Il problema per Roemer è proprio quello delle alleanze, fuori e dentro l’Olanda. «Vedremo cosa succederà», conclude pensando al 12 settembre. «Io voglio un governo il più di sinistra possibile, voglio una risposta sociale alla crisi, non andrò al governo con nessun politico di destra e un’agenda liberale. E vorrei lavorare in Europa con altri governi socialisti». Merce rara.

Occhio all’Olanda

Ne sentiremo parlare. E’ un momento politico da studiare, seguire, analizzare. Ci siamo presi questo impegno, del resto. Intanto ne scrive Mario Pianta:

Nessuno in Italia ha mai sentito nominare Emile Roemer. È oggi il politico più popolare d’Olanda, capo del Partito socialista (di sinistra) che secondo i sondaggi potrebbe diventare il primo partito del paese nelle elezioni del 12 settembre prossimo. Secondo i sondaggi di Maurice de Hond, i socialisti potrebbero passare da 15 a 34 seggi, i liberali del primo ministro Mark Rutte scenderebbero a 32, la destra sarebbe in calo. Per governare, serve una maggioranza di 76 seggi; i socialisti potrebbero allearsi con il più moderato partito laburista e con la GreenLeft; i liberali hanno un alleato storico nei democristiani, ma tutti questi partiti sono a terra nei sondaggi. Una parte importante dell’elettorato laburista e verde è deciso a scegliere i socialisti, ma i sondaggi suggeriscono che potrebbero raccogliere voti anche a destra. Il perché di questo possibile successo? La politica anti-austerità proposta dai socialisti, con una ferma opposizione ai 13 miliardi di euro di tagli al bilancio imposti dal governo per portare il deficit sotto il 3% del Pil, come chiesto dal “Fiscal compact” deciso dall’Unione europea.

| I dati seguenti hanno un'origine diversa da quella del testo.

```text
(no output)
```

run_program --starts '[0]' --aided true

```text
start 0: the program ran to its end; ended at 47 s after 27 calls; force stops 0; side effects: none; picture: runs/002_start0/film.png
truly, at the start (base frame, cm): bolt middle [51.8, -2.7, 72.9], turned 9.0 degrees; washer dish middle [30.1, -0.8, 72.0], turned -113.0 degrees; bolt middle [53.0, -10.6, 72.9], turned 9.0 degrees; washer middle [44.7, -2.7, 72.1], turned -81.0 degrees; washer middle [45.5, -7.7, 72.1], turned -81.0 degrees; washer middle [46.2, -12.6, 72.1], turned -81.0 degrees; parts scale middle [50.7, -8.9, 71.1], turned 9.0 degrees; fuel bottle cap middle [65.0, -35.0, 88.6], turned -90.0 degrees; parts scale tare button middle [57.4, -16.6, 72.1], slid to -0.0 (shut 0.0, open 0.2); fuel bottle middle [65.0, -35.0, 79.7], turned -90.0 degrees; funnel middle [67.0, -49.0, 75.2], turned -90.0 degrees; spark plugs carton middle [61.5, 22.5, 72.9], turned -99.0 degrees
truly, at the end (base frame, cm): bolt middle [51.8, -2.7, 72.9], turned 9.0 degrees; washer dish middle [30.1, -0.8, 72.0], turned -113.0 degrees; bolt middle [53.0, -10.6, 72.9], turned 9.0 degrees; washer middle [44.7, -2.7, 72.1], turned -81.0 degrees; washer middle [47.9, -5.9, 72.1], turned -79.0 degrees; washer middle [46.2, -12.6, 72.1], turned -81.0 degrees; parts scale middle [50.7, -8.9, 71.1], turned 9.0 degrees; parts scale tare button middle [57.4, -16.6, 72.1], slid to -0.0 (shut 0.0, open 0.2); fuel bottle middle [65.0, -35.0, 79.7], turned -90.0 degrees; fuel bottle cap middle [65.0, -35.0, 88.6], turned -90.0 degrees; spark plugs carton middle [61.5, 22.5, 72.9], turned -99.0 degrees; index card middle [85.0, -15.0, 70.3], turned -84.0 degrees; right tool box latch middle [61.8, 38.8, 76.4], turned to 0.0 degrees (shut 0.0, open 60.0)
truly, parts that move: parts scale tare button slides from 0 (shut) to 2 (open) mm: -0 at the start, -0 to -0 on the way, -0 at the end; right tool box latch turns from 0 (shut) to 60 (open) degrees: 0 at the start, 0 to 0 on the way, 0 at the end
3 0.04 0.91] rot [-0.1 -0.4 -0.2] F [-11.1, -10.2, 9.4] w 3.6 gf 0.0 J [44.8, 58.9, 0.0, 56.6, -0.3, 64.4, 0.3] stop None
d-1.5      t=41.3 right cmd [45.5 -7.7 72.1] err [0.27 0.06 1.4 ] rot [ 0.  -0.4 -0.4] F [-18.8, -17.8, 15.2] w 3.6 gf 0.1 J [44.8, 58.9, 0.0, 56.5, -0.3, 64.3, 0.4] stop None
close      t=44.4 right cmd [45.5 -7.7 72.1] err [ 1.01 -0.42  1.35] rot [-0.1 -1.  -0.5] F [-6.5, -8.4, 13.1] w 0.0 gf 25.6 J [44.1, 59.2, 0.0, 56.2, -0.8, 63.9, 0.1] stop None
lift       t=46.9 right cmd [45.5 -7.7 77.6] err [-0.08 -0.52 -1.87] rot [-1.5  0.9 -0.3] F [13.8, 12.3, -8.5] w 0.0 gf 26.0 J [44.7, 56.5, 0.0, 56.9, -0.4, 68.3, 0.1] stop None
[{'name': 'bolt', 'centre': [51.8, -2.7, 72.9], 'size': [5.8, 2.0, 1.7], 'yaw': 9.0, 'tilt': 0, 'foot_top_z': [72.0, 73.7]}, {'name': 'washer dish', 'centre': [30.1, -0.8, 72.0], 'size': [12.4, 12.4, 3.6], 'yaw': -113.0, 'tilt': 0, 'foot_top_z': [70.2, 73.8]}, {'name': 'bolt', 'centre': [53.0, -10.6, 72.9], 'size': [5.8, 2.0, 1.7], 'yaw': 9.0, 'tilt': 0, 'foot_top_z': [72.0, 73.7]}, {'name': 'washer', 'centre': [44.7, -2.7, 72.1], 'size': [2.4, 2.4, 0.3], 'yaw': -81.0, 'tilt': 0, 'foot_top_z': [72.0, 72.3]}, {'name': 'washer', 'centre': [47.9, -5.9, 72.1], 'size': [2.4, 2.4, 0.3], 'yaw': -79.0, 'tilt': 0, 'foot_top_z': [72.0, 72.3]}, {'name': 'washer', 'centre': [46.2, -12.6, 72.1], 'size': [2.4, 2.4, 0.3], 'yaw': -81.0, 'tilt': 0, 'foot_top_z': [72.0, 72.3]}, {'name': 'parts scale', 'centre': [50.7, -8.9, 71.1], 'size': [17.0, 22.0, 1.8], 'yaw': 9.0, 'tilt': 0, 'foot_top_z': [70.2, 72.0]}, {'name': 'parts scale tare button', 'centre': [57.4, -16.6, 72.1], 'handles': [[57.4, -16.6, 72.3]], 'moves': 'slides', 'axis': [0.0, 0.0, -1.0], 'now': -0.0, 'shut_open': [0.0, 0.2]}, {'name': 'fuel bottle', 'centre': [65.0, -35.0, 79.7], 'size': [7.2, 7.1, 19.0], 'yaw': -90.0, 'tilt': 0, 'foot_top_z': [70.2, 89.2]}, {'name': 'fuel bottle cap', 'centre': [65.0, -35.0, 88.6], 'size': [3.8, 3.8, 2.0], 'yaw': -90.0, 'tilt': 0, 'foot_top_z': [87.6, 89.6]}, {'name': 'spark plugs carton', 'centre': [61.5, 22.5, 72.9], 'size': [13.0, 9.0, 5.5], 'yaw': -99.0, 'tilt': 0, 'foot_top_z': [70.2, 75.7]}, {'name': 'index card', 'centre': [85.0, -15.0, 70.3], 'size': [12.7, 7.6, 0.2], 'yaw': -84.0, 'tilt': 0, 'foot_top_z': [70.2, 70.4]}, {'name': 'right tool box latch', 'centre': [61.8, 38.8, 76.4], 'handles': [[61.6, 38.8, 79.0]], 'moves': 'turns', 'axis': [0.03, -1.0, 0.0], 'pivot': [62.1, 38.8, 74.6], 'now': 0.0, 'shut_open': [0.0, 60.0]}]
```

Al ritorno dalle vacanze potremmo avere una nuova lezione sul valore della democrazia e sulla forza elettorale che può avere un’alternativa alla crisi e alle politiche neoliberiste. Non verrebbe più, come nel giugno scorso, dal paese più in difficoltà d’Europa, la Grecia, dove la sinistra radicale di Syriza, guidata dal giovane Alexis Tsipras, è arrivata a un passo dalla maggioranza. Questa volta verrebbe da uno dei pilastri dell’ortodossia neoliberista, l’Olanda, il più fedele alleato di Berlino, il paese che per primo era andato alle elezioni dopo lo scoppio della crisi e – incredibilmente – aveva scelto la destra, il liberismo di Mark Rutte e l’alleanza con la destra xenofoba e populista, il Partito della libertà di Geert Wilders, proprio quando il crollo della finanza e la recessione del 2009 mostravano a tutti i disastri del liberismo. Oggi in Olanda tutto sembra cambiare. Il voto a sinistra, il possibile consolidamento di un blocco sociale post-liberista vengono dalla semplice necessità di difendere i propri interessi. Ben diverso dalla spinta al cambiamento esplosa ad Atene, nata dalla disperazione per la tragedia greca. A rompere con il passato sarebbero i cittadini di un paese appena scalfito dalla crisi, con un basso debito pubblico (ma con un altissimo debito privato), che ha lungamente praticato politiche liberiste di ogni tipo (mercato del lavoro flessibile, part time diffusissimo, finanziarizzazione dell’economia), ma che continua ad affidarsi al welfare state.